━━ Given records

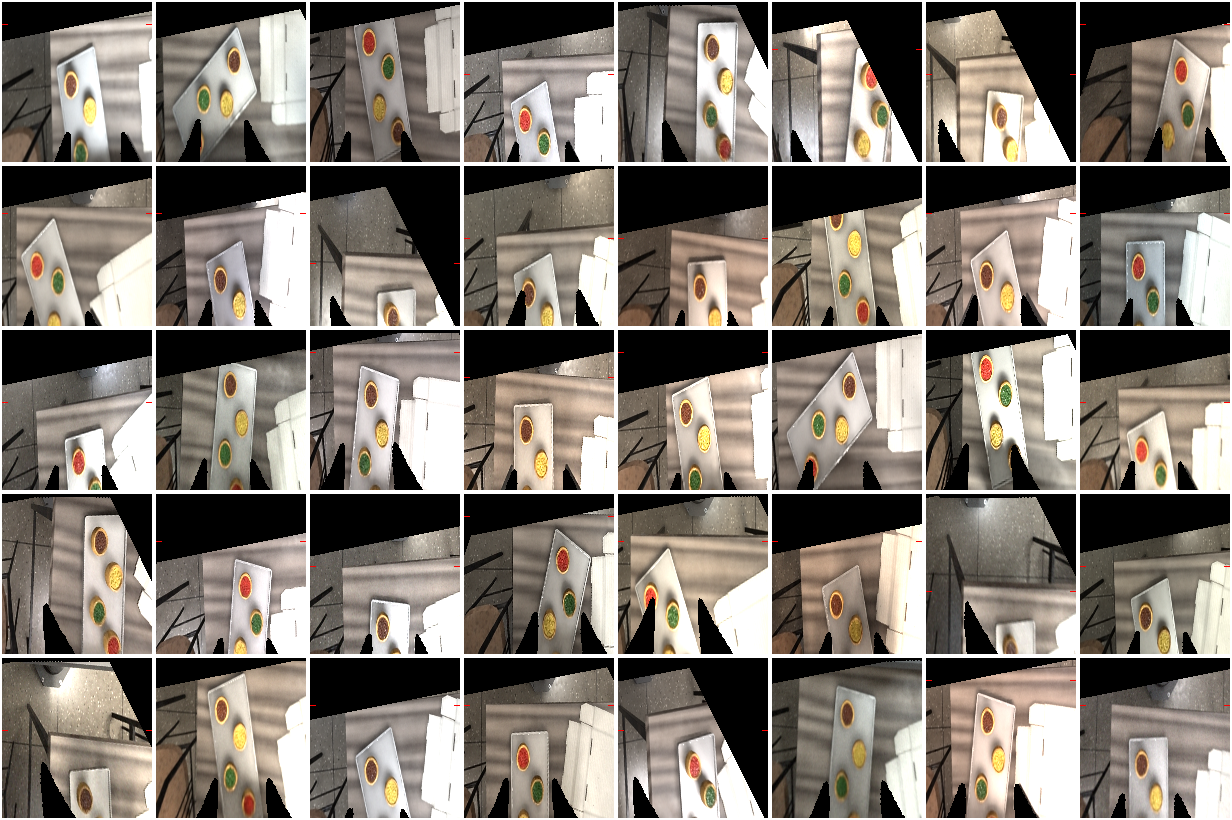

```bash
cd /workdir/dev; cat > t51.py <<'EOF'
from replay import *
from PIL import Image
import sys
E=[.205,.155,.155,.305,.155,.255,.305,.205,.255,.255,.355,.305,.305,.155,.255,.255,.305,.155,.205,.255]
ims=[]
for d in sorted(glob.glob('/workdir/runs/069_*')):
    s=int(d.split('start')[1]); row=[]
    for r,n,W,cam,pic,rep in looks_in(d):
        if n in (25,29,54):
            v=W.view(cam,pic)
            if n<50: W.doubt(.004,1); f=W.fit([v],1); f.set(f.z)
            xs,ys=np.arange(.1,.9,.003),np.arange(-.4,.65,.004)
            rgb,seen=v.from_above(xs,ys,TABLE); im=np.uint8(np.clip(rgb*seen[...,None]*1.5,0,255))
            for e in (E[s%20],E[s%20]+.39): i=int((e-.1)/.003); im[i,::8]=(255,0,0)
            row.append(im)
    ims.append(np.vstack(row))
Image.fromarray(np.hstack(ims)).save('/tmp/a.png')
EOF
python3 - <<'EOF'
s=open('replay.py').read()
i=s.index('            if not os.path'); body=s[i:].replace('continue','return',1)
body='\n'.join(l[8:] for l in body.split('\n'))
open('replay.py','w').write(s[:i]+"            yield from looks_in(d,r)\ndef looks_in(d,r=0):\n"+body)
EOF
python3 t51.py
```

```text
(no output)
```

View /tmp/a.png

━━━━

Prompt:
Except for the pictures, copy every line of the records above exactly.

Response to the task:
```bash
cd /workdir/dev; cat > t51.py <<'EOF'
from replay import *
from PIL import Image
import sys
E=[.205,.155,.155,.305,.155,.255,.305,.205,.255,.255,.355,.305,.305,.155,.255,.255,.305,.155,.205,.255]
ims=[]
for d in sorted(glob.glob('/workdir/runs/069_*')):
    s=int(d.split('start')[1]); row=[]
    for r,n,W,cam,pic,rep in looks_in(d):
        if n in (25,29,54):
            v=W.view(cam,pic)
            if n<50: W.doubt(.004,1); f=W.fit([v],1); f.set(f.z)
            xs,ys=np.arange(.1,.9,.003),np.arange(-.4,.65,.004)
            rgb,seen=v.from_above(xs,ys,TABLE); im=np.uint8(np.clip(rgb*seen[...,None]*1.5,0,255))
            for e in (E[s%20],E[s%20]+.39): i=int((e-.1)/.003); im[i,::8]=(255,0,0)
            row.append(im)
    ims.append(np.vstack(row))
Image.fromarray(np.hstack(ims)).save('/tmp/a.png')
EOF
python3 - <<'EOF'
s=open('replay.py').read()
i=s.index('            if not os.path'); body=s[i:].replace('continue','return',1)
body='\n'.join(l[8:] for l in body.split('\n'))
open('replay.py','w').write(s[:i]+"            yield from looks_in(d,r)\ndef looks_in(d,r=0):\n"+body)
EOF
python3 t51.py
```

```text
(no output)
```

View /tmp/a.png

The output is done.